ほんの少し遅れた八戒とも合流し、5人は料理店へと向かった。


 + + + +


「はぁ―・・・やっと一息つけますね・・・。」

 昼食権、夕食を終え、料理店のテーブルで寛ぐ一行。
と、言っても箸を置いたのは三蔵・トリ・八戒・悟浄の4人。
もともと少食なのかトリはあまり食事も取らず眠っているし、
悟空に至っては・・・

「おじさ―ん!!海鮮丼おかわり―!!」

・・・・まだ食べている。

「相変わらず・・・こいつどーゆー胃してんだ・・・?」

驚きを通り越して呆れている八戒と悟浄。
しかし三蔵はと言うと至って平然と玉露を啜る。

「・・・それはそうと・・・。
お師匠様。町でこんなものを見つけまして・・・。
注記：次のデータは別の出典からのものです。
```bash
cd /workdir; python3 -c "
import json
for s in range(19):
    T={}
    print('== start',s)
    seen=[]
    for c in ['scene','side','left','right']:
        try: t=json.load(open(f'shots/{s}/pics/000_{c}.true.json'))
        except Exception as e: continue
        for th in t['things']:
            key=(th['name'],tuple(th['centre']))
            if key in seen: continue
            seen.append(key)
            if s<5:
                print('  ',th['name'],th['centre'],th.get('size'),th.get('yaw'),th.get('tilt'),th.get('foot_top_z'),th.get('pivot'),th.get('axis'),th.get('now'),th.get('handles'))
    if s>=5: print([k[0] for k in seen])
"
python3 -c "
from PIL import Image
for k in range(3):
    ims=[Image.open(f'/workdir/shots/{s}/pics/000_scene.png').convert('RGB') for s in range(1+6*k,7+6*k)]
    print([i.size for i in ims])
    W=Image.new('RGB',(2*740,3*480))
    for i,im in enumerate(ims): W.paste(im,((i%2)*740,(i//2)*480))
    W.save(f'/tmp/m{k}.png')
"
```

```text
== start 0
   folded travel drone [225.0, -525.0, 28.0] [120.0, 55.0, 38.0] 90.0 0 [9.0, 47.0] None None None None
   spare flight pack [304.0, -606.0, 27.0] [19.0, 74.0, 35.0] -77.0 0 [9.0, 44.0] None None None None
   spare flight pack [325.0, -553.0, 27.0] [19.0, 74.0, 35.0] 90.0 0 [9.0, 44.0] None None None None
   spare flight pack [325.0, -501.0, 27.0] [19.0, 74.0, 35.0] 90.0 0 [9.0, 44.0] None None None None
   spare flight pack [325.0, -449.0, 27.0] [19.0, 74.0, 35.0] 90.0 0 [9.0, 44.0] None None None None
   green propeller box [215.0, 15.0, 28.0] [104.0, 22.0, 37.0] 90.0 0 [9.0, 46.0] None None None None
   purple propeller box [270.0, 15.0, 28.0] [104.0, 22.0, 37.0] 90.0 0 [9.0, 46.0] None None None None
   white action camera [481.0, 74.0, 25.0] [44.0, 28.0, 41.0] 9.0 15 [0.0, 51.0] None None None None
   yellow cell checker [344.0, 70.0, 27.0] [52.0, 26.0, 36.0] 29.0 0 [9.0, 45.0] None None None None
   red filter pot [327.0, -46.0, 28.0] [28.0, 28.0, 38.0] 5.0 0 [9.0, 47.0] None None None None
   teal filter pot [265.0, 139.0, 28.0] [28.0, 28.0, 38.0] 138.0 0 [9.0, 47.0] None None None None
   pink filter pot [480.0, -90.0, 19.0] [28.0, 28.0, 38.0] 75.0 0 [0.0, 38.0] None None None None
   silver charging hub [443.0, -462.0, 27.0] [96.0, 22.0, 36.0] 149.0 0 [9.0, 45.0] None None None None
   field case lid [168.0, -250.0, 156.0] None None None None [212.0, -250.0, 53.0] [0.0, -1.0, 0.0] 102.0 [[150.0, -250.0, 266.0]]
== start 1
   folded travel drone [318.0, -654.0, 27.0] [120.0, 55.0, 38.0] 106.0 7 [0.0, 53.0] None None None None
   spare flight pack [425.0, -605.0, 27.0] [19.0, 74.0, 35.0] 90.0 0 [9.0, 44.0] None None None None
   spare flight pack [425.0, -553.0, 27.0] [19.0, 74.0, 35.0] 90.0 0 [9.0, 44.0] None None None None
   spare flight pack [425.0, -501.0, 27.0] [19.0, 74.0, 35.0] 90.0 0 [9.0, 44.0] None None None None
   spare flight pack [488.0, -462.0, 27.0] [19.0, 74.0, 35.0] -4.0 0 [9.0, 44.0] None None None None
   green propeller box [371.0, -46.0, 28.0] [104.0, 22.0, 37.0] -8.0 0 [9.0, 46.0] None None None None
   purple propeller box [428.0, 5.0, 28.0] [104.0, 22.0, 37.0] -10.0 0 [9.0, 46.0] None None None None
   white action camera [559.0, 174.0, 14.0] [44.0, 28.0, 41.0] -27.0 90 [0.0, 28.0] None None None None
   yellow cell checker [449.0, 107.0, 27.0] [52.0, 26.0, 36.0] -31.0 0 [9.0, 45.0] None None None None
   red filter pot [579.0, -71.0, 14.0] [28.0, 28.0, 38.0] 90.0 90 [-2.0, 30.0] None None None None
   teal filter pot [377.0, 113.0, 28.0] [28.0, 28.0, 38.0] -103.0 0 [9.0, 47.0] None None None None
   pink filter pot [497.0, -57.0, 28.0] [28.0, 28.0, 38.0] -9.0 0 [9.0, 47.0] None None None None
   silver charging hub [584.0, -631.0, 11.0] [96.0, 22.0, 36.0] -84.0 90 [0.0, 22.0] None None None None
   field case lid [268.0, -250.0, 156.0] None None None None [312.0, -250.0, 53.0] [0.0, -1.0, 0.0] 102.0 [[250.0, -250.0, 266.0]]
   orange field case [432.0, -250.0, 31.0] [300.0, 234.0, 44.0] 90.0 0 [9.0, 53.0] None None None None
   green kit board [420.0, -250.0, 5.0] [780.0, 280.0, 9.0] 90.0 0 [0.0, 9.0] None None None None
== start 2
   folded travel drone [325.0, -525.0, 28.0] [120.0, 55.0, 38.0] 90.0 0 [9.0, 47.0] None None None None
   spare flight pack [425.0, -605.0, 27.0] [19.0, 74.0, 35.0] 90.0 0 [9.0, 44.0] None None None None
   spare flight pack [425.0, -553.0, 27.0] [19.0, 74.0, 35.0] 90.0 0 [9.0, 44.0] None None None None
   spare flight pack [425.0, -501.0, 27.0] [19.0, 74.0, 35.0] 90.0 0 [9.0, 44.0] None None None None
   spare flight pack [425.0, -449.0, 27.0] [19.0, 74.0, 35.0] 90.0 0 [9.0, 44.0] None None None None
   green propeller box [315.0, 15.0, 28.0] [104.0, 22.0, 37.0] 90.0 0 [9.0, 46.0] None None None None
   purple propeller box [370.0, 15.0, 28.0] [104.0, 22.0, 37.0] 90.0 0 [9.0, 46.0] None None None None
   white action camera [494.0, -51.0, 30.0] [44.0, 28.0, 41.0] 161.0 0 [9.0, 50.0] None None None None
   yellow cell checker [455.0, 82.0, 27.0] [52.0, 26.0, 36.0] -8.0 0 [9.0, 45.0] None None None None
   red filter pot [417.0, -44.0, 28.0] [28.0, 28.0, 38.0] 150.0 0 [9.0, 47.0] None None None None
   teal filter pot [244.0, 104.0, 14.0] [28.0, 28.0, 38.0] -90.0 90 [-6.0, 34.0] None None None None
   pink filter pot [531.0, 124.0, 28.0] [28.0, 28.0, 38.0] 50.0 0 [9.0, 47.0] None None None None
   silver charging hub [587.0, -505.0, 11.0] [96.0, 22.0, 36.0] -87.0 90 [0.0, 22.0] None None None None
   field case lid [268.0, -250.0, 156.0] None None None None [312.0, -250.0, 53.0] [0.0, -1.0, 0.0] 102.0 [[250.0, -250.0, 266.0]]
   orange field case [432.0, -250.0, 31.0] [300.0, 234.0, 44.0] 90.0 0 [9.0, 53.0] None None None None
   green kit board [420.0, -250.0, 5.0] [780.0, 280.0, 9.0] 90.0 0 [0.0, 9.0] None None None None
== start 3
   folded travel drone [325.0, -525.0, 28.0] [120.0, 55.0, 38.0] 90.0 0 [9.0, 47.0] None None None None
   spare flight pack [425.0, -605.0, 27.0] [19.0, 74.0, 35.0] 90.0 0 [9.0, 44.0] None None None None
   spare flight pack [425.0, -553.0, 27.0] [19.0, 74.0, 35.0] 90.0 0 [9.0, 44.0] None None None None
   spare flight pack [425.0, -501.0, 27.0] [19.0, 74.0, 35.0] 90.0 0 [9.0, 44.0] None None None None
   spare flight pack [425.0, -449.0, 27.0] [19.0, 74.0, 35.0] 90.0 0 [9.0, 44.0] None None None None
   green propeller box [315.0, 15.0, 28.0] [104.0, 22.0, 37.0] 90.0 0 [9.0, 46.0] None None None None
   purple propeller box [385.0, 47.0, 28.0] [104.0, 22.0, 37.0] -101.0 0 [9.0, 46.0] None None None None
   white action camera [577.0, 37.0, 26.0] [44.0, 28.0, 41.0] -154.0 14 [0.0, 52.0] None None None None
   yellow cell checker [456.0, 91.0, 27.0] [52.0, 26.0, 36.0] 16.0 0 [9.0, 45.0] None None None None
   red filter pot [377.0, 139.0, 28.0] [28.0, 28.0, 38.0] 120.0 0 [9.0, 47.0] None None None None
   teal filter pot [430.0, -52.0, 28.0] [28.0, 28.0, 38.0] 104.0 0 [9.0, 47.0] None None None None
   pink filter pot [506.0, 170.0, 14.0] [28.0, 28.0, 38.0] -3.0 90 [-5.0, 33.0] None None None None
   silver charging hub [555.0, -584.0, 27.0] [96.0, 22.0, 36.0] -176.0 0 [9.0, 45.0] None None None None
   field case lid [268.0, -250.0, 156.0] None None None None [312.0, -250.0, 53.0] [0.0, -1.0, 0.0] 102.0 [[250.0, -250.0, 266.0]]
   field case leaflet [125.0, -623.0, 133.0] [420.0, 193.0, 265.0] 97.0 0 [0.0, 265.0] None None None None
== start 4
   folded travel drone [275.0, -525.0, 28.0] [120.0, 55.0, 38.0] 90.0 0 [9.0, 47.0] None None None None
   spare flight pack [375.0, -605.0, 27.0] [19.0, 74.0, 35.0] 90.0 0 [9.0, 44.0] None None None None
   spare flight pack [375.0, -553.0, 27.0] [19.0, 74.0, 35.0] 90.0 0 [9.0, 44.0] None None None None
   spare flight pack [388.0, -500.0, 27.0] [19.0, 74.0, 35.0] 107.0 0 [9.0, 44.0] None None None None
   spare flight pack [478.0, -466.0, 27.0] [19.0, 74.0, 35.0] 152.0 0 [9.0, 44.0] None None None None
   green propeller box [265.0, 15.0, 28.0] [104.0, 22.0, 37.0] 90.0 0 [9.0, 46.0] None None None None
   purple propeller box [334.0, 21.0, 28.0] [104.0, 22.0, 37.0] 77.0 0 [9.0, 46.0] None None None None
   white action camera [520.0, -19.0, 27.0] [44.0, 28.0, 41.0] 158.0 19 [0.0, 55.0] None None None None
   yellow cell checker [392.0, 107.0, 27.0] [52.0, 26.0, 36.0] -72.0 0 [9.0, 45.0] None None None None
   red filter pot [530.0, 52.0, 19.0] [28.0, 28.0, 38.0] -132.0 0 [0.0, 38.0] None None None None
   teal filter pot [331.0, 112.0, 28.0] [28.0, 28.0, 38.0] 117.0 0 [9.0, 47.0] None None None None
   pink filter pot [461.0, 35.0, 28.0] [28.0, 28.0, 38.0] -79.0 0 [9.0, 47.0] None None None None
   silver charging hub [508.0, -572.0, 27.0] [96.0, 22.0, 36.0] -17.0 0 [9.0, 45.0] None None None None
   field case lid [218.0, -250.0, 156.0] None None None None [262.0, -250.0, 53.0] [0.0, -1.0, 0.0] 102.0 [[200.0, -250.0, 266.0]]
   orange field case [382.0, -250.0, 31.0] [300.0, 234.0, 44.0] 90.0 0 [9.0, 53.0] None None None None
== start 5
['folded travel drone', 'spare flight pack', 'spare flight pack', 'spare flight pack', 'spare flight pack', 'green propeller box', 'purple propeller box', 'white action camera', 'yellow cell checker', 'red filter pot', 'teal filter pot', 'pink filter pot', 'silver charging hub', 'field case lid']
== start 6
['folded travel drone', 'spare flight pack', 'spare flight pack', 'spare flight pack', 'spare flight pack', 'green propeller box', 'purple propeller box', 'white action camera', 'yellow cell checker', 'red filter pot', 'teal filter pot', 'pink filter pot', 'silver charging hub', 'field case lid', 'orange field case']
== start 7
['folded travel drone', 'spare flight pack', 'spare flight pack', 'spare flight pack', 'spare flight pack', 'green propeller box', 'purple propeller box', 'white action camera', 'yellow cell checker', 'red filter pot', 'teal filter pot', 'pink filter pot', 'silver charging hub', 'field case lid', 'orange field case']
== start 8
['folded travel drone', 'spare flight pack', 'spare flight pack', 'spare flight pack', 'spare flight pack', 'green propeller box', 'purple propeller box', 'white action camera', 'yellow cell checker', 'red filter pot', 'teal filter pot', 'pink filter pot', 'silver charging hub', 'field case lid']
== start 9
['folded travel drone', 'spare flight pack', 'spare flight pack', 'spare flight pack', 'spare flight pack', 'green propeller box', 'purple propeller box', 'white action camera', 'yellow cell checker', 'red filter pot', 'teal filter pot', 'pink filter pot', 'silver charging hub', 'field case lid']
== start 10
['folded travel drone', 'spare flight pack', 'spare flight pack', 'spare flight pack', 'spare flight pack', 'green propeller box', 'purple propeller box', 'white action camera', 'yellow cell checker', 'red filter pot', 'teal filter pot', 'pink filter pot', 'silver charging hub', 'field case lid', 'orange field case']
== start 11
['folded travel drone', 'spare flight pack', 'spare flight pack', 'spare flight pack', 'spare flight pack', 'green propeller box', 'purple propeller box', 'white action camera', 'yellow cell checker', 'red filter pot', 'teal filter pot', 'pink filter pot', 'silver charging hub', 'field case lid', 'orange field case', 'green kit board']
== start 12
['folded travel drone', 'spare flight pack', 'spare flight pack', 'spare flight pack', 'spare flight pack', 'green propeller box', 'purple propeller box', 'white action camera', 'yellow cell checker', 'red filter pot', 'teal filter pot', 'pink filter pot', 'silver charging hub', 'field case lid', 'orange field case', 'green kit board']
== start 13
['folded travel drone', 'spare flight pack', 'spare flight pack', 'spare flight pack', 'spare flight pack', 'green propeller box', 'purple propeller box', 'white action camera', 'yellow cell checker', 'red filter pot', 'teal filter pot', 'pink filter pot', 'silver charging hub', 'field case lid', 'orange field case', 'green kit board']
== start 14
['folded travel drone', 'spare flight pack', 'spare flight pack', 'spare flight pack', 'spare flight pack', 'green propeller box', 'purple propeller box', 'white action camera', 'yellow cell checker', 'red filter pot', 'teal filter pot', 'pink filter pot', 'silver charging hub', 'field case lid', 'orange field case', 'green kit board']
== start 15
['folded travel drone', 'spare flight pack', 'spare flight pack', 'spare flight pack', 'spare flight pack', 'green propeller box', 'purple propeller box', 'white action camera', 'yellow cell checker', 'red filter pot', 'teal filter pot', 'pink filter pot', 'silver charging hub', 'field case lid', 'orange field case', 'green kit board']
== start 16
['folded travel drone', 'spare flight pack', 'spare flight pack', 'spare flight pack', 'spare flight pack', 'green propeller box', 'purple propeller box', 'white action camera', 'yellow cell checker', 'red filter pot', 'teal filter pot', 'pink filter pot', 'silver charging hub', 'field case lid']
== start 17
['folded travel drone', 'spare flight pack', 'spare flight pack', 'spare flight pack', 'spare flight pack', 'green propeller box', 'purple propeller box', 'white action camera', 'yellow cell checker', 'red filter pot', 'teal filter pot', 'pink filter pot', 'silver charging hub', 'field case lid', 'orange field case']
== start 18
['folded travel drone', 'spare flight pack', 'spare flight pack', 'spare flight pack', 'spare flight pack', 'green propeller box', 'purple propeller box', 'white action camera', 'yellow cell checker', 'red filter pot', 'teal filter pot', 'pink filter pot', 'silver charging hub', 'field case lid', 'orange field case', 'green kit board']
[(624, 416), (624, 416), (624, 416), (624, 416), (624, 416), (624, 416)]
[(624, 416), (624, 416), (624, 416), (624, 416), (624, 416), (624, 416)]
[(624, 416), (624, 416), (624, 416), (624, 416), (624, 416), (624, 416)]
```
」

そう言って八戒から差し出された一枚の薄汚い紙切れ。

「なんです?」

玉露を置き、受け取った紙切れを見て三蔵は息を呑んだ。

「『探し人。 玄奘三蔵法師。』賞金までかけられてんじゃん。」

どんぶりを掻っ込みながら、
悟空は三蔵の持っている紙切れを覗き込み、
読み上げる。

「一体これは何なんでしょうか・・・?」

他の4人にも見えるようテーブルの中央に紙切れを置く三蔵。

「・・・。」

「なんです?トリ。『妖怪専用』とは。」

いつの間に起きたのか。
トリが会話に参加するようにポツリと呟いた。

「あぁ。これだよ。お師様。」

悟浄が気づいたように紙切れの片隅を指差す。
そこには悟浄曰く妖怪を指し示す印が押されていた。